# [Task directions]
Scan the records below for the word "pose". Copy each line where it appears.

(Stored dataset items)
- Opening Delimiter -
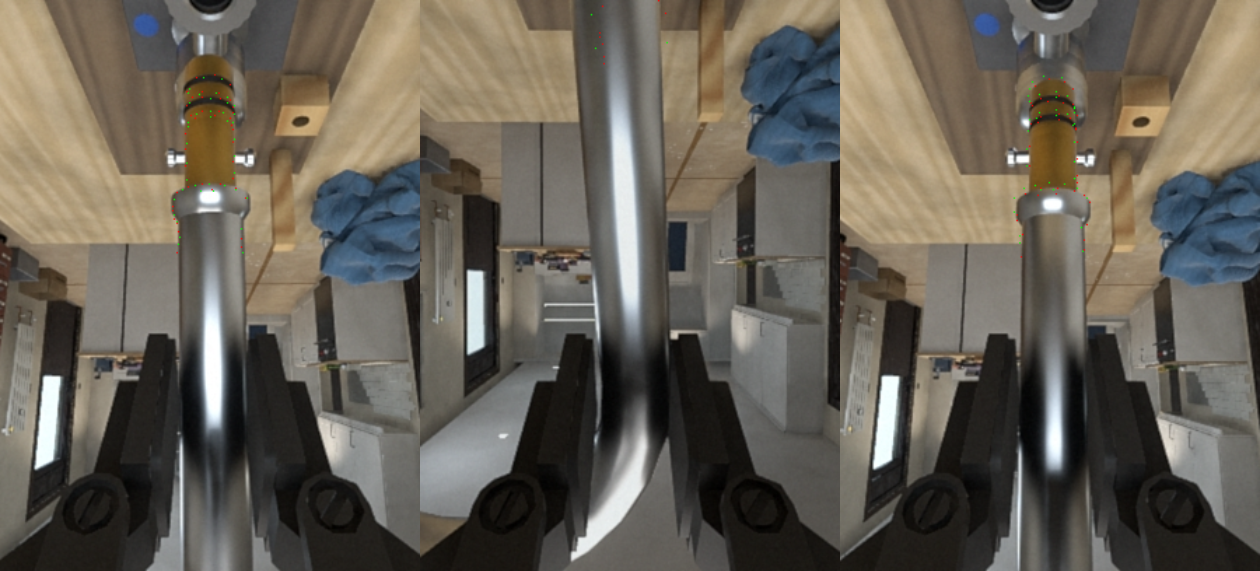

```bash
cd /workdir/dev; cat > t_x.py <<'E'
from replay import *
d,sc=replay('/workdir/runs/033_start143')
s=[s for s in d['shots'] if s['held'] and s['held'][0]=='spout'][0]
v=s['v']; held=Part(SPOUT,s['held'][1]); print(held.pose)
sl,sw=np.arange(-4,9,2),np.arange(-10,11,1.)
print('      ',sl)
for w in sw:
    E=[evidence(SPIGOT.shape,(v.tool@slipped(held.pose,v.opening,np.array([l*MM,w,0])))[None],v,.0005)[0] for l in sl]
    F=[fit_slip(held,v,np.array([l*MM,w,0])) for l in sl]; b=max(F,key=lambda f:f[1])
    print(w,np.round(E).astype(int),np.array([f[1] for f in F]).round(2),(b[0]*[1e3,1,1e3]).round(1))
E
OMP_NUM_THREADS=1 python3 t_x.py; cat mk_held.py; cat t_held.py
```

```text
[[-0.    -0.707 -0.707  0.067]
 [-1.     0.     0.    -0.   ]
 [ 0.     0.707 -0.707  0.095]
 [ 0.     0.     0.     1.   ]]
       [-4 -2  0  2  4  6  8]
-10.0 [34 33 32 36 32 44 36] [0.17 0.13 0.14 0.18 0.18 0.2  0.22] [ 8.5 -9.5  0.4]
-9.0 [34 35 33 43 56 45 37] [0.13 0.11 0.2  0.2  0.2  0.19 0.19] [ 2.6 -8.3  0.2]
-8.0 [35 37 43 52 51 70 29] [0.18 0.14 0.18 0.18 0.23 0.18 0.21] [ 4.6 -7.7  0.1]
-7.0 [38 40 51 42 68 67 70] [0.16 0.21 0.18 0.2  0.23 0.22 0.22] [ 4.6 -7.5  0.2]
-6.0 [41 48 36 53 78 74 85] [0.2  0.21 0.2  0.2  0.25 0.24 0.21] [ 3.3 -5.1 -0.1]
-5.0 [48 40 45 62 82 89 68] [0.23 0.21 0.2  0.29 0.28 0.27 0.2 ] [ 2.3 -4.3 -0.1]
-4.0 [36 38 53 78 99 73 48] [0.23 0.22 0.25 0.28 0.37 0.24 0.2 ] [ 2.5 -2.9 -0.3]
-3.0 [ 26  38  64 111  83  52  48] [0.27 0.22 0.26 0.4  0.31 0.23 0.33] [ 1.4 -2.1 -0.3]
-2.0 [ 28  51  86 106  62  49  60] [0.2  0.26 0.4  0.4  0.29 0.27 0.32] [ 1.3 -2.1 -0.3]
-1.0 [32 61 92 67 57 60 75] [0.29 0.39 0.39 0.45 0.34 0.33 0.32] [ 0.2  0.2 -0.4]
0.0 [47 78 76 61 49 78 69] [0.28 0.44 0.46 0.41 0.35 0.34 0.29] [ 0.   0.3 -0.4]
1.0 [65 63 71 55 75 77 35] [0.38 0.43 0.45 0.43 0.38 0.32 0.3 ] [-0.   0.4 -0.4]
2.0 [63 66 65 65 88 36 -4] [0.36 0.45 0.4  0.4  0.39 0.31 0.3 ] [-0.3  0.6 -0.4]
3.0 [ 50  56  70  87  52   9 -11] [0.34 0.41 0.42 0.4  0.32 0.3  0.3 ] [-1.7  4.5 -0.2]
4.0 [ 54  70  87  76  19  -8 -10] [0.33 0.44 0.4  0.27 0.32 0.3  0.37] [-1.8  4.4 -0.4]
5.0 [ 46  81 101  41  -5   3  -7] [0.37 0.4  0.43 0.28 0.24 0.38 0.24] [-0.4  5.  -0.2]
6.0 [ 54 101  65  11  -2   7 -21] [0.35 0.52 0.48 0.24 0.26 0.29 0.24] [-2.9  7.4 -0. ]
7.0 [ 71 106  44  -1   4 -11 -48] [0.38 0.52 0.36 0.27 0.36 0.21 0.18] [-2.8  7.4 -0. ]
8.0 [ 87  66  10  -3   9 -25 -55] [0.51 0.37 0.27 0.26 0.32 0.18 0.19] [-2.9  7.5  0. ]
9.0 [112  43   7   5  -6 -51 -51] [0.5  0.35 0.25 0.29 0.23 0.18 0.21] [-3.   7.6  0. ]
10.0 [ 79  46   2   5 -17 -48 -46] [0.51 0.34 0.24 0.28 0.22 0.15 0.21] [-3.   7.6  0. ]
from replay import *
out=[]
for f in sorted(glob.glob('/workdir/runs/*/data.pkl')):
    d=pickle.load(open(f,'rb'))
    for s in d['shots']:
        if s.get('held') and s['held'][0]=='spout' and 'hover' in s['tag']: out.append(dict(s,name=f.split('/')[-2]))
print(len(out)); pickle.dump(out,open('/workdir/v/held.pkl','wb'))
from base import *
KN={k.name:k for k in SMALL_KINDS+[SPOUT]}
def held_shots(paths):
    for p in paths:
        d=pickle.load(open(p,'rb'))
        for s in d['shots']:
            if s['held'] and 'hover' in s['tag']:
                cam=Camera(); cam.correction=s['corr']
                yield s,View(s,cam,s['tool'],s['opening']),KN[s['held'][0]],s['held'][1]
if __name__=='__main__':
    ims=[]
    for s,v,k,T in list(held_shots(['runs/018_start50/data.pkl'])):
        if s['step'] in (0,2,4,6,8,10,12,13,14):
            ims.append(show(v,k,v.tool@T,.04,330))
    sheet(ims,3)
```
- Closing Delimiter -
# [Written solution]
v=s['v']; held=Part(SPOUT,s['held'][1]); print(held.pose)
    E=[evidence(SPIGOT.shape,(v.tool@slipped(held.pose,v.opening,np.array([l*MM,w,0])))[None],v,.0005)[0] for l in sl]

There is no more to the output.